As far as the article Merton hoped to write, he knew he was handicapped by not having Dylan’s book and access to more music. Realizing that two months had passed since he had requested the records from Ed Rice, he sent him a whimsical reminder on August 29:
Do not hesitate at once to procure these gems instantly and at no matter what personal sacrifice. . . . This is a one shot expedition into the land of Nod for your old chum. I will be allowed a record player for this once only time in a lifetime to which I will be glued for half a day or so and then pfft. Further I wish to accomplish this spring rite before too long when I am to make profession as a hermit. Hurry then to your nearest drugstore with all possible patience and longanimity and if you can’t get this just send me a bucket of LSD. . . .
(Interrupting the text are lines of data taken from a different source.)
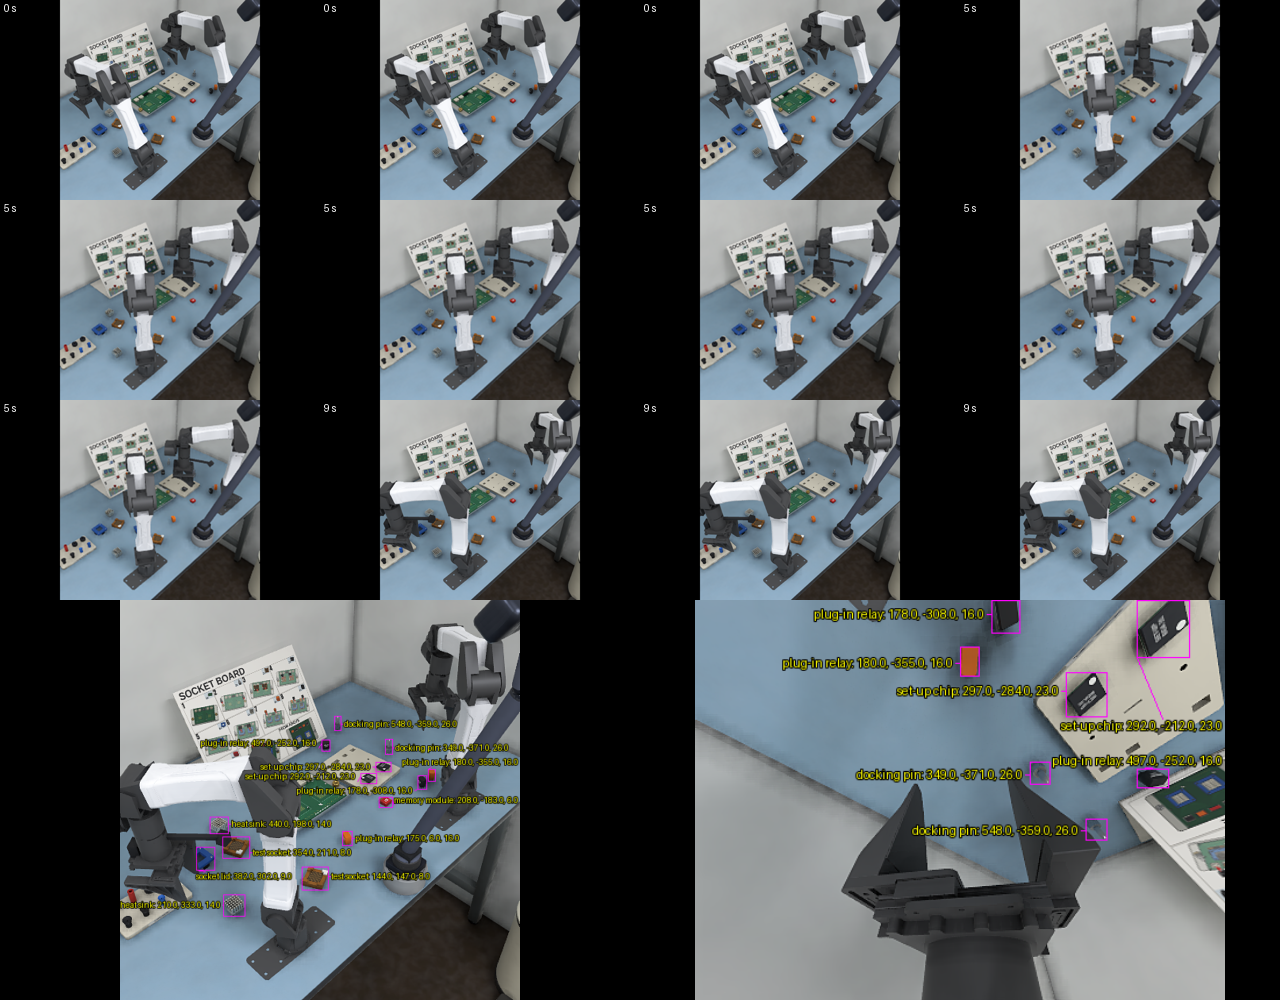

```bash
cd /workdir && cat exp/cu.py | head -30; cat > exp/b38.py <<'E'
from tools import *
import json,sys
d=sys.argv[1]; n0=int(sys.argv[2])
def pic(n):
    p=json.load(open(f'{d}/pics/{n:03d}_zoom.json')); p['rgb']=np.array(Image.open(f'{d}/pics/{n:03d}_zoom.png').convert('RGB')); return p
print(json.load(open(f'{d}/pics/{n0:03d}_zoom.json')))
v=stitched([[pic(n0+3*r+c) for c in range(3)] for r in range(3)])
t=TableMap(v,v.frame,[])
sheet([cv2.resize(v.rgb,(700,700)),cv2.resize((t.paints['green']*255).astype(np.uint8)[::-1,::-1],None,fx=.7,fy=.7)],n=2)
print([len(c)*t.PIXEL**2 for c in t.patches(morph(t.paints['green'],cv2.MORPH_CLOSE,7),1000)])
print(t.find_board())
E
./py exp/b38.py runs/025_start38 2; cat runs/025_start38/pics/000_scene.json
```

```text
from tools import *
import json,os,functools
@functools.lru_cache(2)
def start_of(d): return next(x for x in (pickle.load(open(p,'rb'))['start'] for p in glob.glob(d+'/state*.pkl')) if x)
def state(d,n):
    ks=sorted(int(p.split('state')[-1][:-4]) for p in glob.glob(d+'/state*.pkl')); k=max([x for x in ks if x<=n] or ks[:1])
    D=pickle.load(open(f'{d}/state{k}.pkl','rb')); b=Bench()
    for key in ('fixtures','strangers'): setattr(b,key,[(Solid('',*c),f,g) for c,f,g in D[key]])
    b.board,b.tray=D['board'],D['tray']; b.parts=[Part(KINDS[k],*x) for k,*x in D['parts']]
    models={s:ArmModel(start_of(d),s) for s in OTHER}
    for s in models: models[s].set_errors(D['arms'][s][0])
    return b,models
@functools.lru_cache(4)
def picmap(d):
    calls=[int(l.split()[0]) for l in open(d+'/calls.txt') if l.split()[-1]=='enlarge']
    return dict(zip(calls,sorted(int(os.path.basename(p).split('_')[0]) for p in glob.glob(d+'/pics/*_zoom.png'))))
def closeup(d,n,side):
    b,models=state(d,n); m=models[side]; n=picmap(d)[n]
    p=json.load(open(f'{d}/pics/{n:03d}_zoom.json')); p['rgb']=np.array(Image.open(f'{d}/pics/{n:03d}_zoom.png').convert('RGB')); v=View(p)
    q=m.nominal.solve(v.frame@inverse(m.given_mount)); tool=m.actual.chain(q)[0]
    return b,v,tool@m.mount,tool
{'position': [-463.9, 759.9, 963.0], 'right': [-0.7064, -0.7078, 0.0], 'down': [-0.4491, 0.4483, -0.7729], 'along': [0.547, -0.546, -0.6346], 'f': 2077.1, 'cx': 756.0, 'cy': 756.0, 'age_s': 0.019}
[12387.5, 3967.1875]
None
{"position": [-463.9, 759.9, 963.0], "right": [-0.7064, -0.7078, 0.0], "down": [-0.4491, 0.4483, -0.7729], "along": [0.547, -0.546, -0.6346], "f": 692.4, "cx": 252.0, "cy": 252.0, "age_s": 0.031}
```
Or if you prefer those Dylan records. I am going to be the teen culture king of Trappist Nebraska.22
That last phrase deliberately echoes The Post’s “Rebel King of Rock ’n’ Roll.”
•••
The first week of September was given over to a spiritual retreat in preparation for his official installation as a hermit. Merton rose early each morning to roam the hills around the abbey, saying prayers and praying the Rosary. Each afternoon he repeated these walks after Mass.
Then, on September 8, after Merton read aloud a short vow at the abbey, Abbot Dom James officially confirmed him as a hermit of the Roman Catholic Church. The ceremony was low-key. Although he didn’t climb into a cave and pull the rope up after him, as he had joked with the novices a year ago, it was a milestone, a way of declaring that his solitary life was permanent and irrevocable. He had chosen solitude.
That same day, as fate would have it, a package arrived at the abbey. From its shape alone, Merton knew exactly who it was from, and he couldn’t have been more delighted.